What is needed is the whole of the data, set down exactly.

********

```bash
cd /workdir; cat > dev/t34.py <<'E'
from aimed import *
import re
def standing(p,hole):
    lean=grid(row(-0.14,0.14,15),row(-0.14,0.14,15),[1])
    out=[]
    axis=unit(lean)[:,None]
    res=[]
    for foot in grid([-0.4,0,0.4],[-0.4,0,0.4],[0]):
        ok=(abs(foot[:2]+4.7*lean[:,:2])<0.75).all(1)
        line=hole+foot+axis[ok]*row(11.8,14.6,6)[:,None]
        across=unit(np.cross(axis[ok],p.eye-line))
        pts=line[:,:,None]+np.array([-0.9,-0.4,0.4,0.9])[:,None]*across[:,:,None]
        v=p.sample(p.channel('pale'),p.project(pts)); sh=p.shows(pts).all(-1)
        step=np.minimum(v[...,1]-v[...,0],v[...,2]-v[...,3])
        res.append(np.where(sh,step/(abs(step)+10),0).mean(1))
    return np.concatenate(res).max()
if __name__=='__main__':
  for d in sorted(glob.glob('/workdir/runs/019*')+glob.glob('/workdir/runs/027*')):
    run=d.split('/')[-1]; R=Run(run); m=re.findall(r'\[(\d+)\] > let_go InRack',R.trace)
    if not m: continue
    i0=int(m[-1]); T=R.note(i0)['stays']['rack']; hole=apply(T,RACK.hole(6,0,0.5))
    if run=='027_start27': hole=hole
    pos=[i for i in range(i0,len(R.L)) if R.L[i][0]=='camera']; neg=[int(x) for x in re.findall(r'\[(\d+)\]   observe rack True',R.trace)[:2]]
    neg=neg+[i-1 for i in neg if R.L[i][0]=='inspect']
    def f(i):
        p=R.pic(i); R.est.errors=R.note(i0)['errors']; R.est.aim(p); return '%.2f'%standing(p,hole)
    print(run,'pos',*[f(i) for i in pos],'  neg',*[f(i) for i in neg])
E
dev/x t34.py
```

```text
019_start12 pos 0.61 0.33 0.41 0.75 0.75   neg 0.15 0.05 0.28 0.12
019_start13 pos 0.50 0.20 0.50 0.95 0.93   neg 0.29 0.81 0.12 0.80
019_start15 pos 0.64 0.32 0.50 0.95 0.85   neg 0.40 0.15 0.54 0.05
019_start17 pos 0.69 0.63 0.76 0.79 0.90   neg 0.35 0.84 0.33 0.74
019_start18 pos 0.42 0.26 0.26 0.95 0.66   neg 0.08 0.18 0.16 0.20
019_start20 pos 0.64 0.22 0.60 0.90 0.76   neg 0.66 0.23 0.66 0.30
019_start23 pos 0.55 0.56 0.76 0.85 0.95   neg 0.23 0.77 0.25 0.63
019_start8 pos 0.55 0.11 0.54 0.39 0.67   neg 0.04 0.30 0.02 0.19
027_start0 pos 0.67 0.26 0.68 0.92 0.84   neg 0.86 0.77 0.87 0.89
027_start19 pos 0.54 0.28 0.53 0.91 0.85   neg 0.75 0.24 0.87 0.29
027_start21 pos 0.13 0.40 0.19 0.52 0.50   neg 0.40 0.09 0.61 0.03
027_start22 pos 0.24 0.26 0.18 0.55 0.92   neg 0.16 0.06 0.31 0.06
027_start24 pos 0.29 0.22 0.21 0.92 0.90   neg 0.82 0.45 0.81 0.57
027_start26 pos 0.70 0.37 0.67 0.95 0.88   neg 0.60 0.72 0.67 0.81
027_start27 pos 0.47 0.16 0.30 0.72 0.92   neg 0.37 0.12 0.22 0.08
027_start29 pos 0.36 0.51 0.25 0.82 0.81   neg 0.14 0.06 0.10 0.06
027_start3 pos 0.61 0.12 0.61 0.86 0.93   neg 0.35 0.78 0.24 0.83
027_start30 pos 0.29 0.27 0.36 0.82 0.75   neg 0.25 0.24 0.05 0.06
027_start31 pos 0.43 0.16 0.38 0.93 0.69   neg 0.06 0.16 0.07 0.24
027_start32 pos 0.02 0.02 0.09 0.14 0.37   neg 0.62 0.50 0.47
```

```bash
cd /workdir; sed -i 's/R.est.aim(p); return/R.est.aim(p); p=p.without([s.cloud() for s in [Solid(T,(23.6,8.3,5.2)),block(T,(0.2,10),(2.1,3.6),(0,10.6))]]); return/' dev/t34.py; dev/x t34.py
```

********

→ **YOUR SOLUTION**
```bash
cd /workdir; cat > dev/t34.py <<'E'
from aimed import *
import re
def standing(p,hole):
    lean=grid(row(-0.14,0.14,15),row(-0.14,0.14,15),[1])
    out=[]
    axis=unit(lean)[:,None]
    res=[]
    for foot in grid([-0.4,0,0.4],[-0.4,0,0.4],[0]):
        ok=(abs(foot[:2]+4.7*lean[:,:2])<0.75).all(1)
        line=hole+foot+axis[ok]*row(11.8,14.6,6)[:,None]
        across=unit(np.cross(axis[ok],p.eye-line))
        pts=line[:,:,None]+np.array([-0.9,-0.4,0.4,0.9])[:,None]*across[:,:,None]
        v=p.sample(p.channel('pale'),p.project(pts)); sh=p.shows(pts).all(-1)
        step=np.minimum(v[...,1]-v[...,0],v[...,2]-v[...,3])
        res.append(np.where(sh,step/(abs(step)+10),0).mean(1))
    return np.concatenate(res).max()
if __name__=='__main__':
  for d in sorted(glob.glob('/workdir/runs/019*')+glob.glob('/workdir/runs/027*')):
    run=d.split('/')[-1]; R=Run(run); m=re.findall(r'\[(\d+)\] > let_go InRack',R.trace)
    if not m: continue
    i0=int(m[-1]); T=R.note(i0)['stays']['rack']; hole=apply(T,RACK.hole(6,0,0.5))
    if run=='027_start27': hole=hole
    pos=[i for i in range(i0,len(R.L)) if R.L[i][0]=='camera']; neg=[int(x) for x in re.findall(r'\[(\d+)\]   observe rack True',R.trace)[:2]]
    neg=neg+[i-1 for i in neg if R.L[i][0]=='inspect']
    def f(i):
        p=R.pic(i); R.est.errors=R.note(i0)['errors']; R.est.aim(p); return '%.2f'%standing(p,hole)
    print(run,'pos',*[f(i) for i in pos],'  neg',*[f(i) for i in neg])
E
dev/x t34.py
```

```text
019_start12 pos 0.61 0.33 0.41 0.75 0.75   neg 0.15 0.05 0.28 0.12
019_start13 pos 0.50 0.20 0.50 0.95 0.93   neg 0.29 0.81 0.12 0.80
019_start15 pos 0.64 0.32 0.50 0.95 0.85   neg 0.40 0.15 0.54 0.05
019_start17 pos 0.69 0.63 0.76 0.79 0.90   neg 0.35 0.84 0.33 0.74
019_start18 pos 0.42 0.26 0.26 0.95 0.66   neg 0.08 0.18 0.16 0.20
019_start20 pos 0.64 0.22 0.60 0.90 0.76   neg 0.66 0.23 0.66 0.30
019_start23 pos 0.55 0.56 0.76 0.85 0.95   neg 0.23 0.77 0.25 0.63
019_start8 pos 0.55 0.11 0.54 0.39 0.67   neg 0.04 0.30 0.02 0.19
027_start0 pos 0.67 0.26 0.68 0.92 0.84   neg 0.86 0.77 0.87 0.89
027_start19 pos 0.54 0.28 0.53 0.91 0.85   neg 0.75 0.24 0.87 0.29
027_start21 pos 0.13 0.40 0.19 0.52 0.50   neg 0.40 0.09 0.61 0.03
027_start22 pos 0.24 0.26 0.18 0.55 0.92   neg 0.16 0.06 0.31 0.06
027_start24 pos 0.29 0.22 0.21 0.92 0.90   neg 0.82 0.45 0.81 0.57
027_start26 pos 0.70 0.37 0.67 0.95 0.88   neg 0.60 0.72 0.67 0.81
027_start27 pos 0.47 0.16 0.30 0.72 0.92   neg 0.37 0.12 0.22 0.08
027_start29 pos 0.36 0.51 0.25 0.82 0.81   neg 0.14 0.06 0.10 0.06
027_start3 pos 0.61 0.12 0.61 0.86 0.93   neg 0.35 0.78 0.24 0.83
027_start30 pos 0.29 0.27 0.36 0.82 0.75   neg 0.25 0.24 0.05 0.06
027_start31 pos 0.43 0.16 0.38 0.93 0.69   neg 0.06 0.16 0.07 0.24
027_start32 pos 0.02 0.02 0.09 0.14 0.37   neg 0.62 0.50 0.47
```

```bash
cd /workdir; sed -i 's/R.est.aim(p); return/R.est.aim(p); p=p.without([s.cloud() for s in [Solid(T,(23.6,8.3,5.2)),block(T,(0.2,10),(2.1,3.6),(0,10.6))]]); return/' dev/t34.py; dev/x t34.py
```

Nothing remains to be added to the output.